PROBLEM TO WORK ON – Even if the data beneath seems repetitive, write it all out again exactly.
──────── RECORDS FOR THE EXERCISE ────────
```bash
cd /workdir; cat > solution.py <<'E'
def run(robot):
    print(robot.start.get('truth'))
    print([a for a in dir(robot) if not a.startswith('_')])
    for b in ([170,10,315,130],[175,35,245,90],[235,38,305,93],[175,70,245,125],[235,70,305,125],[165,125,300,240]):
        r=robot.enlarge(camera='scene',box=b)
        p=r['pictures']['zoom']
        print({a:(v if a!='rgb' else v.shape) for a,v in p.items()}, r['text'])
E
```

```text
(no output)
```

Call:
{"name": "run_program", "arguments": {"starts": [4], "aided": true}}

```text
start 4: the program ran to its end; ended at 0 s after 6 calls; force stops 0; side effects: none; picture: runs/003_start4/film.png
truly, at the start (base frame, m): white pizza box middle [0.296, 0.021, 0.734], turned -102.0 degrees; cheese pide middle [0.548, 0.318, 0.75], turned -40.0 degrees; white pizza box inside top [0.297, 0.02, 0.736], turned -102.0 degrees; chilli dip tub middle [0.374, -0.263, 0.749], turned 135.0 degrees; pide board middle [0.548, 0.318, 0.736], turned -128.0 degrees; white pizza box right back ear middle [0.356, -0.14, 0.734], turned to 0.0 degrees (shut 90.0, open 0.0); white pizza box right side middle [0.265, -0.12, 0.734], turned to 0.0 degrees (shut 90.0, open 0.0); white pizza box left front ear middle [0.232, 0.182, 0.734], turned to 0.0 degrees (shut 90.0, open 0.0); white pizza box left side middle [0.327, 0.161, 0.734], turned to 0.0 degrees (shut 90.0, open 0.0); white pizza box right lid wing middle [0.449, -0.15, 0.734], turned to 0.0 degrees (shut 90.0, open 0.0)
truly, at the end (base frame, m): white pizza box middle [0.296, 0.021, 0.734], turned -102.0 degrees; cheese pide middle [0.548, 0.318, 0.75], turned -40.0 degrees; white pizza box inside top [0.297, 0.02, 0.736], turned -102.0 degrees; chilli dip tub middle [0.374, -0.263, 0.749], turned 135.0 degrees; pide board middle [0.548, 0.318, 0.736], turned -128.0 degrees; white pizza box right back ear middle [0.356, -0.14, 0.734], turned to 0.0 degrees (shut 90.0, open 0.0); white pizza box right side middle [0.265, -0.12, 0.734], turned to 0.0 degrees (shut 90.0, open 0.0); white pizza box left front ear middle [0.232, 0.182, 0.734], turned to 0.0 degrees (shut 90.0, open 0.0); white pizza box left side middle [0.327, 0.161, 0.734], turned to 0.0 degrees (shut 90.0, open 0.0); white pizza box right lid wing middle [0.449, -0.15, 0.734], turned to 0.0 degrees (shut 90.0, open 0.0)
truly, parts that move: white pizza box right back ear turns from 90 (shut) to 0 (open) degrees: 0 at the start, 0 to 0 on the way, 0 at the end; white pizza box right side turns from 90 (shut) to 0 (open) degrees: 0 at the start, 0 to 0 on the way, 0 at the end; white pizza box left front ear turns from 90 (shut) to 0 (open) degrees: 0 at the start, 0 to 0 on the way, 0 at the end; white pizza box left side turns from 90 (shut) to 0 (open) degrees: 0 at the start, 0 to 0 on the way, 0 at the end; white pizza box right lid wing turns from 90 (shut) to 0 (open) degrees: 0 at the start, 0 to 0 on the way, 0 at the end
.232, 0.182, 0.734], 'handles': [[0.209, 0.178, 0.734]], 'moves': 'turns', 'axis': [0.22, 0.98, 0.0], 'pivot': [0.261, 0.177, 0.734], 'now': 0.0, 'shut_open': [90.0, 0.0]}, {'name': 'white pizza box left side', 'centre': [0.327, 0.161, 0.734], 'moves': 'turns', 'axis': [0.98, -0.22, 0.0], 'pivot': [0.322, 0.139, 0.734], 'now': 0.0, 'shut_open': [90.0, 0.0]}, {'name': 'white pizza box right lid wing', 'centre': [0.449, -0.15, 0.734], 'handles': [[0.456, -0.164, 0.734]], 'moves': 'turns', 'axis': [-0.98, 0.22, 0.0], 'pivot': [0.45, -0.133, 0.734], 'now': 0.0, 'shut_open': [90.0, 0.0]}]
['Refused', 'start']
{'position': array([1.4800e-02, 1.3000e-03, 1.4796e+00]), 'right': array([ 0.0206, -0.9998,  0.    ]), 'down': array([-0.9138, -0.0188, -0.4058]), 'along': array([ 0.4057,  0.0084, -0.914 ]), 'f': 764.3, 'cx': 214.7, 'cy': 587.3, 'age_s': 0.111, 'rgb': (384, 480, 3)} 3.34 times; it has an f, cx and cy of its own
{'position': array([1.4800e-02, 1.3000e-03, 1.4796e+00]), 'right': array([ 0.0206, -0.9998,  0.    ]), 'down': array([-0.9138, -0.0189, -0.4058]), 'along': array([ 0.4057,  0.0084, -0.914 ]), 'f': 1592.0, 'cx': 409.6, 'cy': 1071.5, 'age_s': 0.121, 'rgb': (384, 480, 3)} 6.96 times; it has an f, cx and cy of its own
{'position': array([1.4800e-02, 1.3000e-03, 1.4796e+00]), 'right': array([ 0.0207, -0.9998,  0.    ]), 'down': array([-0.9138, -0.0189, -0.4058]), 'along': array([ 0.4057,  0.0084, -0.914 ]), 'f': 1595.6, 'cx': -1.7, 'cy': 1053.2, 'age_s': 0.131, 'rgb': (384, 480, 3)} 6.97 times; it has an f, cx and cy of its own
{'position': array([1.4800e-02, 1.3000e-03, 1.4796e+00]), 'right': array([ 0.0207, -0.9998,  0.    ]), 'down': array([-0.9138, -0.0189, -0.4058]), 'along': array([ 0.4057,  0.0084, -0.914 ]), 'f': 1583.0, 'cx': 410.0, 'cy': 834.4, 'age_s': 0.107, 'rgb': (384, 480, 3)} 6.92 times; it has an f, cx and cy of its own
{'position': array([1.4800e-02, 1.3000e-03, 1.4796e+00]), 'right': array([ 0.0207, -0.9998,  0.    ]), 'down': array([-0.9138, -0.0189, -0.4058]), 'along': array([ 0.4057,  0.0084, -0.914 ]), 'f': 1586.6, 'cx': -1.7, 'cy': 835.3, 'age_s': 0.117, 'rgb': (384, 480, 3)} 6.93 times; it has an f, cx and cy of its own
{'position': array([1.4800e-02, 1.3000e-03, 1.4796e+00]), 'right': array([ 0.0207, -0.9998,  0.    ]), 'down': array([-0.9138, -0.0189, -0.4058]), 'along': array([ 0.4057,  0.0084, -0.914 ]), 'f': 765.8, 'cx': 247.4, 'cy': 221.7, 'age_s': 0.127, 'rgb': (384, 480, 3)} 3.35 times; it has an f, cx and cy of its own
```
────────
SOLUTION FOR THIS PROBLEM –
```bash
cd /workdir; cat > solution.py <<'E'
def run(robot):
    print(robot.start.get('truth'))
    print([a for a in dir(robot) if not a.startswith('_')])
    for b in ([170,10,315,130],[175,35,245,90],[235,38,305,93],[175,70,245,125],[235,70,305,125],[165,125,300,240]):
        r=robot.enlarge(camera='scene',box=b)
        p=r['pictures']['zoom']
        print({a:(v if a!='rgb' else v.shape) for a,v in p.items()}, r['text'])
E
```

```text
(no output)
```

Call:
{"name": "run_program", "arguments": {"starts": [4], "aided": true}}

```text
start 4: the program ran to its end; ended at 0 s after 6 calls; force stops 0; side effects: none; picture: runs/003_start4/film.png
truly, at the start (base frame, m): white pizza box middle [0.296, 0.021, 0.734], turned -102.0 degrees; cheese pide middle [0.548, 0.318, 0.75], turned -40.0 degrees; white pizza box inside top [0.297, 0.02, 0.736], turned -102.0 degrees; chilli dip tub middle [0.374, -0.263, 0.749], turned 135.0 degrees; pide board middle [0.548, 0.318, 0.736], turned -128.0 degrees; white pizza box right back ear middle [0.356, -0.14, 0.734], turned to 0.0 degrees (shut 90.0, open 0.0); white pizza box right side middle [0.265, -0.12, 0.734], turned to 0.0 degrees (shut 90.0, open 0.0); white pizza box left front ear middle [0.232, 0.182, 0.734], turned to 0.0 degrees (shut 90.0, open 0.0); white pizza box left side middle [0.327, 0.161, 0.734], turned to 0.0 degrees (shut 90.0, open 0.0); white pizza box right lid wing middle [0.449, -0.15, 0.734], turned to 0.0 degrees (shut 90.0, open 0.0)
truly, at the end (base frame, m): white pizza box middle [0.296, 0.021, 0.734], turned -102.0 degrees; cheese pide middle [0.548, 0.318, 0.75], turned -40.0 degrees; white pizza box inside top [0.297, 0.02, 0.736], turned -102.0 degrees; chilli dip tub middle [0.374, -0.263, 0.749], turned 135.0 degrees; pide board middle [0.548, 0.318, 0.736], turned -128.0 degrees; white pizza box right back ear middle [0.356, -0.14, 0.734], turned to 0.0 degrees (shut 90.0, open 0.0); white pizza box right side middle [0.265, -0.12, 0.734], turned to 0.0 degrees (shut 90.0, open 0.0); white pizza box left front ear middle [0.232, 0.182, 0.734], turned to 0.0 degrees (shut 90.0, open 0.0); white pizza box left side middle [0.327, 0.161, 0.734], turned to 0.0 degrees (shut 90.0, open 0.0); white pizza box right lid wing middle [0.449, -0.15, 0.734], turned to 0.0 degrees (shut 90.0, open 0.0)
truly, parts that move: white pizza box right back ear turns from 90 (shut) to 0 (open) degrees: 0 at the start, 0 to 0 on the way, 0 at the end; white pizza box right side turns from 90 (shut) to 0 (open) degrees: 0 at the start, 0 to 0 on the way, 0 at the end; white pizza box left front ear turns from 90 (shut) to 0 (open) degrees: 0 at the start, 0 to 0 on the way, 0 at the end; white pizza box left side turns from 90 (shut) to 0 (open) degrees: 0 at the start, 0 to 0 on the way, 0 at the end; white pizza box right lid wing turns from 90 (shut) to 0 (open) degrees: 0 at the start, 0 to 0 on the way, 0 at the end
.232, 0.182, 0.734], 'handles': [[0.209, 0.178, 0.734]], 'moves': 'turns', 'axis': [0.22, 0.98, 0.0], 'pivot': [0.261, 0.177, 0.734], 'now': 0.0, 'shut_open': [90.0, 0.0]}, {'name': 'white pizza box left side', 'centre': [0.327, 0.161, 0.734], 'moves': 'turns', 'axis': [0.98, -0.22, 0.0], 'pivot': [0.322, 0.139, 0.734], 'now': 0.0, 'shut_open': [90.0, 0.0]}, {'name': 'white pizza box right lid wing', 'centre': [0.449, -0.15, 0.734], 'handles': [[0.456, -0.164, 0.734]], 'moves': 'turns', 'axis': [-0.98, 0.22, 0.0], 'pivot': [0.45, -0.133, 0.734], 'now': 0.0, 'shut_open': [90.0, 0.0]}]
['Refused', 'start']
{'position': array([1.4800e-02, 1.3000e-03, 1.4796e+00]), 'right': array([ 0.0206, -0.9998,  0.    ]), 'down': array([-0.9138, -0.0188, -0.4058]), 'along': array([ 0.4057,  0.0084, -0.914 ]), 'f': 764.3, 'cx': 214.7, 'cy': 587.3, 'age_s': 0.111, 'rgb': (384, 480, 3)} 3.34 times; it has an f, cx and cy of its own
{'position': array([1.4800e-02, 1.3000e-03, 1.4796e+00]), 'right': array([ 0.0206, -0.9998,  0.    ]), 'down': array([-0.9138, -0.0189, -0.4058]), 'along': array([ 0.4057,  0.0084, -0.914 ]), 'f': 1592.0, 'cx': 409.6, 'cy': 1071.5, 'age_s': 0.121, 'rgb': (384, 480, 3)} 6.96 times; it has an f, cx and cy of its own
{'position': array([1.4800e-02, 1.3000e-03, 1.4796e+00]), 'right': array([ 0.0207, -0.9998,  0.    ]), 'down': array([-0.9138, -0.0189, -0.4058]), 'along': array([ 0.4057,  0.0084, -0.914 ]), 'f': 1595.6, 'cx': -1.7, 'cy': 1053.2, 'age_s': 0.131, 'rgb': (384, 480, 3)} 6.97 times; it has an f, cx and cy of its own
{'position': array([1.4800e-02, 1.3000e-03, 1.4796e+00]), 'right': array([ 0.0207, -0.9998,  0.    ]), 'down': array([-0.9138, -0.0189, -0.4058]), 'along': array([ 0.4057,  0.0084, -0.914 ]), 'f': 1583.0, 'cx': 410.0, 'cy': 834.4, 'age_s': 0.107, 'rgb': (384, 480, 3)} 6.92 times; it has an f, cx and cy of its own
{'position': array([1.4800e-02, 1.3000e-03, 1.4796e+00]), 'right': array([ 0.0207, -0.9998,  0.    ]), 'down': array([-0.9138, -0.0189, -0.4058]), 'along': array([ 0.4057,  0.0084, -0.914 ]), 'f': 1586.6, 'cx': -1.7, 'cy': 835.3, 'age_s': 0.117, 'rgb': (384, 480, 3)} 6.93 times; it has an f, cx and cy of its own
{'position': array([1.4800e-02, 1.3000e-03, 1.4796e+00]), 'right': array([ 0.0207, -0.9998,  0.    ]), 'down': array([-0.9138, -0.0189, -0.4058]), 'along': array([ 0.4057,  0.0084, -0.914 ]), 'f': 765.8, 'cx': 247.4, 'cy': 221.7, 'age_s': 0.127, 'rgb': (384, 480, 3)} 3.35 times; it has an f, cx and cy of its own
```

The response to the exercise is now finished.